Questa genealogia mitologica, che collega la Germania agli albori della cultura occidentale, è musica per le orecchie del Kaiser Guglielmo che vede la sua capitale come la nuova Babilonia. Del resto, i nomi delle due città, Berlino e Babele, appaiono apparentate. Hanno « consonanti radicali molto simili: BBL e BRL, più una desinenza in N », rivela Delitzsch esaltato. E il monarca chiede proprio questo tipo di prove scientifiche a supporto della sua archeologia politica. Non per nulla il sovrano fa costruire il museo Pergamon sull'isola del fiume Sprea con le fondamenta poste proprio « come quelle delle mura di Babilonia, direttamente sul livello dell'acqua, come si leggeva in un'iscrizione di Nabucodonosor sulla porta di Ishtar ».

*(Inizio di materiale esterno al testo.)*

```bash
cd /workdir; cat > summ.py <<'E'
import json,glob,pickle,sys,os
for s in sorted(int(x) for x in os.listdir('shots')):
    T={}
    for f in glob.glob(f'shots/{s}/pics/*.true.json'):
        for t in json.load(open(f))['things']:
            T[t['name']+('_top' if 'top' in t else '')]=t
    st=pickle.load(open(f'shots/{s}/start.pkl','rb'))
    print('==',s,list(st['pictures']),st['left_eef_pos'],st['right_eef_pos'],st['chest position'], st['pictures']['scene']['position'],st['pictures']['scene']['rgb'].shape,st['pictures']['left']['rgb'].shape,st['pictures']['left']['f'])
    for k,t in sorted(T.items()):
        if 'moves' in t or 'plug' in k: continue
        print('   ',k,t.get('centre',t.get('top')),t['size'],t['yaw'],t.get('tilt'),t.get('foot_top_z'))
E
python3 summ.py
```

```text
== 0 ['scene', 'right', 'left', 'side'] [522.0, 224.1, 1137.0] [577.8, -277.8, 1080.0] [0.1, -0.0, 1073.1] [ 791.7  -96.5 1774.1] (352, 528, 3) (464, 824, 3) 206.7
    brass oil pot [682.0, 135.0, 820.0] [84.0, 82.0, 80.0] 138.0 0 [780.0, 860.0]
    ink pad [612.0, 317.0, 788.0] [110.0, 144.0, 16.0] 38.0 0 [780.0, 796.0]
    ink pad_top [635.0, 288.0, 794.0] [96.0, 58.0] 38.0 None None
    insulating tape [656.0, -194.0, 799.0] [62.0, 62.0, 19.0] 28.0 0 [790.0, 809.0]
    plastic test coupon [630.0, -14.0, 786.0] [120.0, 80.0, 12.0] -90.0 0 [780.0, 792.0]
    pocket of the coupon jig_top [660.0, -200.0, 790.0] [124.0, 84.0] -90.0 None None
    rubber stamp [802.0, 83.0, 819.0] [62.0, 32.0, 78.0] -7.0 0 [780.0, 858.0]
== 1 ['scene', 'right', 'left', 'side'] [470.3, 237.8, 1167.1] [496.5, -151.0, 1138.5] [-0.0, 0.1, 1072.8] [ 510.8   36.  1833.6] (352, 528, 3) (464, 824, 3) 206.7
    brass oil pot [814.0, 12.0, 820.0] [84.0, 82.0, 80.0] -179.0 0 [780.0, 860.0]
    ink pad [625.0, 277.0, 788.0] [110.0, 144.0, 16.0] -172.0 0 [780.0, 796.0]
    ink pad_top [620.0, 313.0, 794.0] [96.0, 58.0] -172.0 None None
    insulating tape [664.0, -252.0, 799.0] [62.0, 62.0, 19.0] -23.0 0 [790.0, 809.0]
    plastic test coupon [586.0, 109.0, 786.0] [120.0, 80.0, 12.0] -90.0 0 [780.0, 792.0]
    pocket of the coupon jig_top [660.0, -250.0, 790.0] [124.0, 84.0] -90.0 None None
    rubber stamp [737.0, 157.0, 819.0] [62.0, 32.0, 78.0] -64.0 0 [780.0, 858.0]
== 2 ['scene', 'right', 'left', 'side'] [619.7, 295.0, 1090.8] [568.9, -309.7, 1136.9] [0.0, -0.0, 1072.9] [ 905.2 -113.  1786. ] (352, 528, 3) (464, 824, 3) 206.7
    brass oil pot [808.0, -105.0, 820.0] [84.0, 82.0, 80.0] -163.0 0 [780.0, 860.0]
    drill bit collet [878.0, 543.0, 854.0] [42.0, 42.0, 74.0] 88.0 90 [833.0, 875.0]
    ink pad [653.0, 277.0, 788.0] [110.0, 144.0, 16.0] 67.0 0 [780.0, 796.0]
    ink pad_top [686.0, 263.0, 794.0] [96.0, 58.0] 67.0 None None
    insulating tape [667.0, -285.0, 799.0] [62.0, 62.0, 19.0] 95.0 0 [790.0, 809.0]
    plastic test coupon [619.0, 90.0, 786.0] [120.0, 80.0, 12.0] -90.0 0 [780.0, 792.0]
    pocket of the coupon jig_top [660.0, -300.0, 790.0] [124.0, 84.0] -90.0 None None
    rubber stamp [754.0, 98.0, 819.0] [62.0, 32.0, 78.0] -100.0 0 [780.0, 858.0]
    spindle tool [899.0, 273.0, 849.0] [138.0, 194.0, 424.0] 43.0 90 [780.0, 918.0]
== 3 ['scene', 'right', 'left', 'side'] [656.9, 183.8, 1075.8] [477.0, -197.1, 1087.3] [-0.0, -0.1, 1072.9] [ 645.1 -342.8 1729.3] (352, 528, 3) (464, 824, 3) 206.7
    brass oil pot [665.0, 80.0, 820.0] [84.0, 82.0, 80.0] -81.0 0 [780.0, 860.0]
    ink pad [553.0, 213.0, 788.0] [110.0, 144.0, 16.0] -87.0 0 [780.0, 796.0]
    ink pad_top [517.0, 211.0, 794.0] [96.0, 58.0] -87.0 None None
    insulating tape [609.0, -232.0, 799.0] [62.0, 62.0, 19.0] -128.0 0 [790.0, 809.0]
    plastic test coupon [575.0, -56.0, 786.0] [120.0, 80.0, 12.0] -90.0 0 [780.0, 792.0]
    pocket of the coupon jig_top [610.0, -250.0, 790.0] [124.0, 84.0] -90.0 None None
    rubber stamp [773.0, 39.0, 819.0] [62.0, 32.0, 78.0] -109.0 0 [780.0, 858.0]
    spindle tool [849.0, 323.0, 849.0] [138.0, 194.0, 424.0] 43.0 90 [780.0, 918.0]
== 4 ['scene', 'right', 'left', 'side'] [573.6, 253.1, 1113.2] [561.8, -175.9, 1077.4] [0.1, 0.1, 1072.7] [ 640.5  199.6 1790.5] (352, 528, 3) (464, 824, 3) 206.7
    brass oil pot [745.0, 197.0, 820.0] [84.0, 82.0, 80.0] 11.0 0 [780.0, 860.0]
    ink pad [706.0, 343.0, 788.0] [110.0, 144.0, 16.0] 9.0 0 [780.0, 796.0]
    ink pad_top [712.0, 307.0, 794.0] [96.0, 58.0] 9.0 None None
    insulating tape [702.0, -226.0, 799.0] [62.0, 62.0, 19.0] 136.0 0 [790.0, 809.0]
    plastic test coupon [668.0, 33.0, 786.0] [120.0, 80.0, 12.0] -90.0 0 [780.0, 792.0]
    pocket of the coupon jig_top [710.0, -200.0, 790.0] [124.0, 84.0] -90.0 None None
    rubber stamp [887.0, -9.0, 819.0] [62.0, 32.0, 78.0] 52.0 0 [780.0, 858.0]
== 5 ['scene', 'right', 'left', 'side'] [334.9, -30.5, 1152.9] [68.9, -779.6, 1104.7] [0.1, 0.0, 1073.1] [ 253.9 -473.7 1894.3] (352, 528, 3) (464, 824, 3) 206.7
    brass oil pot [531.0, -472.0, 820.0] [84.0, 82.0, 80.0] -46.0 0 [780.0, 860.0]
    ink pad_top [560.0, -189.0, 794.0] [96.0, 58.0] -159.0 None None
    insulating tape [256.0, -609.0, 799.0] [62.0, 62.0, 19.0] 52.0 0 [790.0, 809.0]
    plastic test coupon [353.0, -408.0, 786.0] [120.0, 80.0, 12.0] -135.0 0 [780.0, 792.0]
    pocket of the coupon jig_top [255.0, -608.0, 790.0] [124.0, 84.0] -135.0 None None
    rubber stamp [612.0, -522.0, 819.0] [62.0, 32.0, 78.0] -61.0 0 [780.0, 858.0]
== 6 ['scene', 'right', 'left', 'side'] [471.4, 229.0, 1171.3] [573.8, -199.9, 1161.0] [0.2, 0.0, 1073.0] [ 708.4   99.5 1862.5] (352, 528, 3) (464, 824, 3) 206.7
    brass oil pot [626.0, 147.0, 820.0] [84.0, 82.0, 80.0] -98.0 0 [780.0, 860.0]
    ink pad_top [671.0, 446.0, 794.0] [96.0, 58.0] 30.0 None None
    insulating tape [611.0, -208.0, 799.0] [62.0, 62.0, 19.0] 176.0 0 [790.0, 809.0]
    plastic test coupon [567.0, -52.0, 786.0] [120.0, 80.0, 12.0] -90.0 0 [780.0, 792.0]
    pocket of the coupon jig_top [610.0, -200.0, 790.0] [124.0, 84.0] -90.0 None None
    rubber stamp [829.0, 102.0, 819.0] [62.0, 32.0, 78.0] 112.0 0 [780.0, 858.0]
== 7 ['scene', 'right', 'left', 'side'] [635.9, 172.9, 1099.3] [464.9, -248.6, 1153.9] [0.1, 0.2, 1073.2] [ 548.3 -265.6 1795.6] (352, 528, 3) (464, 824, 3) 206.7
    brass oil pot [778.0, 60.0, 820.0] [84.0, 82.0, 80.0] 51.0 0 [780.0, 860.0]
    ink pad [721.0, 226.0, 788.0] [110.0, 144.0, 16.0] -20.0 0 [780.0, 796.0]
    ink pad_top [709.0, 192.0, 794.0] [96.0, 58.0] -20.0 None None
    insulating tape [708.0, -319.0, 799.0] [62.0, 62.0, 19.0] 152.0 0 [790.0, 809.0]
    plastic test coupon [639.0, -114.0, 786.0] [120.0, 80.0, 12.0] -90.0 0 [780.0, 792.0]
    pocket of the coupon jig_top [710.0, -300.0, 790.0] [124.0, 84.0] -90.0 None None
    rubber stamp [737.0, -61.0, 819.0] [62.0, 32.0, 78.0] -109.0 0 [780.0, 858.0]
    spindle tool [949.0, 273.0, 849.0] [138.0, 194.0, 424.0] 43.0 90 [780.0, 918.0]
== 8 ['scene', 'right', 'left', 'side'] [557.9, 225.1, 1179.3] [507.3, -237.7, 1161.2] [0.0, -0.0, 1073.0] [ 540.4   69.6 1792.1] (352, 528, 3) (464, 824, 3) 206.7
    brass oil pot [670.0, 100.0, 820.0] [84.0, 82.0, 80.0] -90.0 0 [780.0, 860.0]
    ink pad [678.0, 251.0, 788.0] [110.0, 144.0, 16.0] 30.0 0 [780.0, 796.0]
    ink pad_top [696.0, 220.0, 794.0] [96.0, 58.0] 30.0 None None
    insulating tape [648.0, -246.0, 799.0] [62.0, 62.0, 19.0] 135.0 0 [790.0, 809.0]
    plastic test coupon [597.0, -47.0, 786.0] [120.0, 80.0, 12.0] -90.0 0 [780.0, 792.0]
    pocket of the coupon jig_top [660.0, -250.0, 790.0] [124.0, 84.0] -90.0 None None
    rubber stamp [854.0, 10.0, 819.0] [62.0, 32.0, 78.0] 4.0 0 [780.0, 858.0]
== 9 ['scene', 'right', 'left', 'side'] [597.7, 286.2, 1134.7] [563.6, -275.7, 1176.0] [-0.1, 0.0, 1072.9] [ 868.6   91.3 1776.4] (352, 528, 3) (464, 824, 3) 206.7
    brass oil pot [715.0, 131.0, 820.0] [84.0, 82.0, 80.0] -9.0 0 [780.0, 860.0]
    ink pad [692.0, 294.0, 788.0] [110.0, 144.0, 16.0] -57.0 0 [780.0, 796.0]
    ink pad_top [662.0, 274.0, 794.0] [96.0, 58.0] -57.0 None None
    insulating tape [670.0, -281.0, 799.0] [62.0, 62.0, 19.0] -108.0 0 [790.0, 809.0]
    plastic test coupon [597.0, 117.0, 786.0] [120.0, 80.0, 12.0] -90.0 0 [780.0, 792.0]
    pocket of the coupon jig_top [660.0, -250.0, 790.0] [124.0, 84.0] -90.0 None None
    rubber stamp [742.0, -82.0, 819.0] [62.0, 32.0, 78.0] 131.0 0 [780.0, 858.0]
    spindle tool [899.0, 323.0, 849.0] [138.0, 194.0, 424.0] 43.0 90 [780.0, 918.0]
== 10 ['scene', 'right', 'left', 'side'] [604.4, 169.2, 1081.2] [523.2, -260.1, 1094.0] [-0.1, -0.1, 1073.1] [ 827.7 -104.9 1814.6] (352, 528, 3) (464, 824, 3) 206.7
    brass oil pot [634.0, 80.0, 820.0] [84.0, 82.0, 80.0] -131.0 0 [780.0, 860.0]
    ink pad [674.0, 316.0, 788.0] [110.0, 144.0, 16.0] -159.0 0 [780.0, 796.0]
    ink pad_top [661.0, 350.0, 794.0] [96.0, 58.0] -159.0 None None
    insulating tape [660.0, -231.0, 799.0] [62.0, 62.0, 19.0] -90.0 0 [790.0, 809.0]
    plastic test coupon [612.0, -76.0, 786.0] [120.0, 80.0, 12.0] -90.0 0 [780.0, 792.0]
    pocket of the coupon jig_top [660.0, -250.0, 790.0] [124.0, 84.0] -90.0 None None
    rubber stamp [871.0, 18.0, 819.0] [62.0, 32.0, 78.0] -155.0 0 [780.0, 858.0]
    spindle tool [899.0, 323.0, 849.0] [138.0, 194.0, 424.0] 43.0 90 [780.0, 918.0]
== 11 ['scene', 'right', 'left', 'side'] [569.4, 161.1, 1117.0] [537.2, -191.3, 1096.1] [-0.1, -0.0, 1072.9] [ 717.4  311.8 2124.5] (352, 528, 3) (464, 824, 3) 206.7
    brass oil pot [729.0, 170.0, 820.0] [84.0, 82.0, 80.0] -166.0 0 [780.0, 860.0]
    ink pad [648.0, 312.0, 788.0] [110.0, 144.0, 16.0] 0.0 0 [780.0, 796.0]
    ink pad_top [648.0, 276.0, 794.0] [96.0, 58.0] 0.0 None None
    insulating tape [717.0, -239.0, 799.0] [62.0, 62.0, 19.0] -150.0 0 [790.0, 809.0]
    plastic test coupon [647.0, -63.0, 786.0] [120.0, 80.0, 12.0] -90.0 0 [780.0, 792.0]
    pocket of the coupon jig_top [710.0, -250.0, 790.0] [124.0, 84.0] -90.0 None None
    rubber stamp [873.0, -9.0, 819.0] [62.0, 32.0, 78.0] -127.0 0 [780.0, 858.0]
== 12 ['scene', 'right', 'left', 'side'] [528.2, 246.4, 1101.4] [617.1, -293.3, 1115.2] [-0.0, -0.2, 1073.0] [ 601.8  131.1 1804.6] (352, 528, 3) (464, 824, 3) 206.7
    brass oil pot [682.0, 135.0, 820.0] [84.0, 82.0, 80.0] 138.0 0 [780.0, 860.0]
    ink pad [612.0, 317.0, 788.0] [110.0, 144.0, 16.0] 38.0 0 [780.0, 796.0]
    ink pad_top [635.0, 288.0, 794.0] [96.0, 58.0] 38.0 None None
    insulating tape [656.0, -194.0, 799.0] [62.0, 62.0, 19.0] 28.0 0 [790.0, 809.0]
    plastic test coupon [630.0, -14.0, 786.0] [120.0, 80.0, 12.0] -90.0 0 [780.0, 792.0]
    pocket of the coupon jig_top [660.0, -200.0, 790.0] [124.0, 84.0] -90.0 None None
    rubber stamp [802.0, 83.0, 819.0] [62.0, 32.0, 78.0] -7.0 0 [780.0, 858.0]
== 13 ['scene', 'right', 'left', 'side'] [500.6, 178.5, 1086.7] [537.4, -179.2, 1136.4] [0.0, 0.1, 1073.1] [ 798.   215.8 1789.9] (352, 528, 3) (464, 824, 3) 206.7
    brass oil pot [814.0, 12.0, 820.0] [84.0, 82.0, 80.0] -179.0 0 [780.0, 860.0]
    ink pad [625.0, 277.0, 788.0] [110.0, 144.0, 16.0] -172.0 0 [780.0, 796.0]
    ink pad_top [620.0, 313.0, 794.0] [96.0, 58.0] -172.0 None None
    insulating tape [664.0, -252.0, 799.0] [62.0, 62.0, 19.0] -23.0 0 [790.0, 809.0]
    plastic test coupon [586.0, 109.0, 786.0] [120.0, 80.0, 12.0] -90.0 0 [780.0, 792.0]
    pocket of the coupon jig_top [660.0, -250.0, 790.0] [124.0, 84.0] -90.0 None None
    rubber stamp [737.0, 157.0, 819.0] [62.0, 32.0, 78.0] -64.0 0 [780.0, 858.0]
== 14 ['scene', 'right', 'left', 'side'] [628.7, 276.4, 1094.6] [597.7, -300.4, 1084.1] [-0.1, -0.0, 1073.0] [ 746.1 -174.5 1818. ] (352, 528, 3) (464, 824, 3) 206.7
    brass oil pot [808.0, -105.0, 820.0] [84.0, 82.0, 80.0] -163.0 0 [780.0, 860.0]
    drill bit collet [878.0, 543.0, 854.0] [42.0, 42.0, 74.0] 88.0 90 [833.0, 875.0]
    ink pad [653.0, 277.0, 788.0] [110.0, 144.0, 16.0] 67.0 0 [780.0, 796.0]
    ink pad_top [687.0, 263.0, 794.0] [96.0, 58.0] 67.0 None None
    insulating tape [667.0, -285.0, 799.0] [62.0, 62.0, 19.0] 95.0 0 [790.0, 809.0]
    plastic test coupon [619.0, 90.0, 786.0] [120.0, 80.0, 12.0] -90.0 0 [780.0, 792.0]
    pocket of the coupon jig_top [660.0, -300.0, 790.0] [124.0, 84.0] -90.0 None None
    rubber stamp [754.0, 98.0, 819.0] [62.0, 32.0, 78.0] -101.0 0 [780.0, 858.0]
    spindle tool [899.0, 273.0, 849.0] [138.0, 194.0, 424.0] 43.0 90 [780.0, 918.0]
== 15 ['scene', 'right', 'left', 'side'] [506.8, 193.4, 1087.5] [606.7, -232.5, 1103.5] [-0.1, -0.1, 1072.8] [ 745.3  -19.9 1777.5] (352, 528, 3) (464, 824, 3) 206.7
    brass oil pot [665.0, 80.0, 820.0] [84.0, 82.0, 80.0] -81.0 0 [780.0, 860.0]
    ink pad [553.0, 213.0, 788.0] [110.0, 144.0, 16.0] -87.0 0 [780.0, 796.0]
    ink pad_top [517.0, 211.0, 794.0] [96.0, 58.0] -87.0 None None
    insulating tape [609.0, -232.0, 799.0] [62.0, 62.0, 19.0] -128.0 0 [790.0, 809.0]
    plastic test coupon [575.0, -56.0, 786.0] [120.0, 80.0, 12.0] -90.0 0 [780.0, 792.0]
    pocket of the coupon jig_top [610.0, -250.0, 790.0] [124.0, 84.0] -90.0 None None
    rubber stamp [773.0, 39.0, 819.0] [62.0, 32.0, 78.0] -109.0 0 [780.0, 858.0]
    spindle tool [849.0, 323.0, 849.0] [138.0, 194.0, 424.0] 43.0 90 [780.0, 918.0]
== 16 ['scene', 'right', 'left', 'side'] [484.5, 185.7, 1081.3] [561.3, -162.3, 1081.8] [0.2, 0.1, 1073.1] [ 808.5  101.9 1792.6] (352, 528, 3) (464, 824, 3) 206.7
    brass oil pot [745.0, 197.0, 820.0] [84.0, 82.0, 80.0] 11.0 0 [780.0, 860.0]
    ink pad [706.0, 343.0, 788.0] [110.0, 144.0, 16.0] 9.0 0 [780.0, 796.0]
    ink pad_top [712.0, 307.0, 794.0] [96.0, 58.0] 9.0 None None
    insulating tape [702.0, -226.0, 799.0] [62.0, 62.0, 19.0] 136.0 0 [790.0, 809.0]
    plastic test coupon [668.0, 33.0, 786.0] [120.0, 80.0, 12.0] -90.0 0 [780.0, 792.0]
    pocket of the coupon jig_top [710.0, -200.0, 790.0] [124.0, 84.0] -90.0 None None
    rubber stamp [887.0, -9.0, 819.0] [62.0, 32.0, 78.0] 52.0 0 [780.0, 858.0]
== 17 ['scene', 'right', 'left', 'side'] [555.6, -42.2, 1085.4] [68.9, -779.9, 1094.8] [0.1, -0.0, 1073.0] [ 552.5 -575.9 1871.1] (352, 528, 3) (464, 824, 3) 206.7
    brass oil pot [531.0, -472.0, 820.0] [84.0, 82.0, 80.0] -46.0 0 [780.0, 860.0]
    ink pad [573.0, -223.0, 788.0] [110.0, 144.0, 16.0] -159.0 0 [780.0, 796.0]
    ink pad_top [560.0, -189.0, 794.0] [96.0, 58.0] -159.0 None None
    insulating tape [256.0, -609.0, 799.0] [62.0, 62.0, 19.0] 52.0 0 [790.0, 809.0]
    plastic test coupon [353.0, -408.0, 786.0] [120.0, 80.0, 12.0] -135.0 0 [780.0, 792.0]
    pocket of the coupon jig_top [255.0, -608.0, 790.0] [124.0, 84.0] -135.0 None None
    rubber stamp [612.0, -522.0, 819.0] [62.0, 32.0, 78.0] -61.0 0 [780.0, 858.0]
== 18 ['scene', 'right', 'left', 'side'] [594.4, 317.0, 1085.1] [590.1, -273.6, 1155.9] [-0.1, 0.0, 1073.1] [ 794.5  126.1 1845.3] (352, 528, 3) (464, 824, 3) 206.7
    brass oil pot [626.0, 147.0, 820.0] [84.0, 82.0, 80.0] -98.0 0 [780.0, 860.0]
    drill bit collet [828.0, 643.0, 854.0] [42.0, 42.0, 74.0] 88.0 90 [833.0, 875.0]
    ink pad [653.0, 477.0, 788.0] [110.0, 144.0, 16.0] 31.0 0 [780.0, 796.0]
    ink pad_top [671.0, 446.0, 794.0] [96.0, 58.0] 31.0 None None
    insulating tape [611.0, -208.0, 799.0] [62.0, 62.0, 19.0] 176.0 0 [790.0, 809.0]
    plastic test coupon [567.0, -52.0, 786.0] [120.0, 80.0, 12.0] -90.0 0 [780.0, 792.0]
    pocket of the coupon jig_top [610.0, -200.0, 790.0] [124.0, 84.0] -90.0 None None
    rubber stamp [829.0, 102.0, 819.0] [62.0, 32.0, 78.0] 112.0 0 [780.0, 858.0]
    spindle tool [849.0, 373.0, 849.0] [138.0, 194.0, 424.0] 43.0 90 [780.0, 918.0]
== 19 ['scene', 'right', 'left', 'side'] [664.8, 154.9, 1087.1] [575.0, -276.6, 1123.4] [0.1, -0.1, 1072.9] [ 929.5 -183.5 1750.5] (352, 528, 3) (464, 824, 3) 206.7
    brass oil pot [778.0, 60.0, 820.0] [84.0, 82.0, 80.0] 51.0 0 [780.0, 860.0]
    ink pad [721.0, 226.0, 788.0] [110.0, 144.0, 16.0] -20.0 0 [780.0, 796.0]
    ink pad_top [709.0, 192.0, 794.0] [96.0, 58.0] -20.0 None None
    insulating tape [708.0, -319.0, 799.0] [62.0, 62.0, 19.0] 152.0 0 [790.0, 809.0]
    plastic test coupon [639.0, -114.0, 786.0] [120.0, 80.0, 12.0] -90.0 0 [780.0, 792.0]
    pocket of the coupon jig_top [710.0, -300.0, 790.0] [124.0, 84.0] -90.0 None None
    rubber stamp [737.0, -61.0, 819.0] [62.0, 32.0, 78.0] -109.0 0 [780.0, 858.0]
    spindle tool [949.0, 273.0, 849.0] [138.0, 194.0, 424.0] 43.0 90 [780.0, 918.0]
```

In realtà più che di fondamenta materiali si tratta di mattoni simbolici, di una costruzione politica del presente con i materiali del passato. Destinata a ripetersi. Visto che Hitler invia a Cosenza nientemeno che il capo delle Ss. Heinrich Himmler con il compito di ritrovare la tomba del re visigoto Alarico, sepolto nel 410 d.C., secondo una leggenda pangermanica, nel letto del fiume Busento, con tutto il suo tesoro. Che agli occhi del Führer vale almeno quanto l'oro del Reno. E nel 1944, sempre Hitler invia a Ravenna un commando di tombaroli guidati dal colonnello Alexander Langsdorff, esimio archeologo nonché componente dell'Ahnenerbe (Società di ricerca dell'eredità ancestrale) specializzata nel furto di resti gloriosi del passato. Cervantes, Zola, Molière, Tolstoj e Shakespeare avrebbero dovuto far compagnia a Dante nella collezione hitleriana di cadaveri eccellenti. Per fortuna una brigata composta dai più bei nomi della cultura italiana, da Benedetto Croce a Manara Valgimigli a Raimondo Craveri, riesce a salvare dal rastrellamento il partigiano Dante.
Di questi incroci tra scienza e politica, mitologia e archeologia, verità e ideologia il Koldewey, uscito dalla penna colta e immaginifica di Cusanit, diventa il testimone disincantato. E perfino profetico, al punto da prevedere che un giorno qualcuno scaverà tra le macerie di Berlino-Babilonia bombardata. I suoi pensieri, lenti come l'Eufrate, creano vortici di storia. E ci invitano a tuffarci nella Babele del passato per farci riconoscere le sorgenti del nostro presente.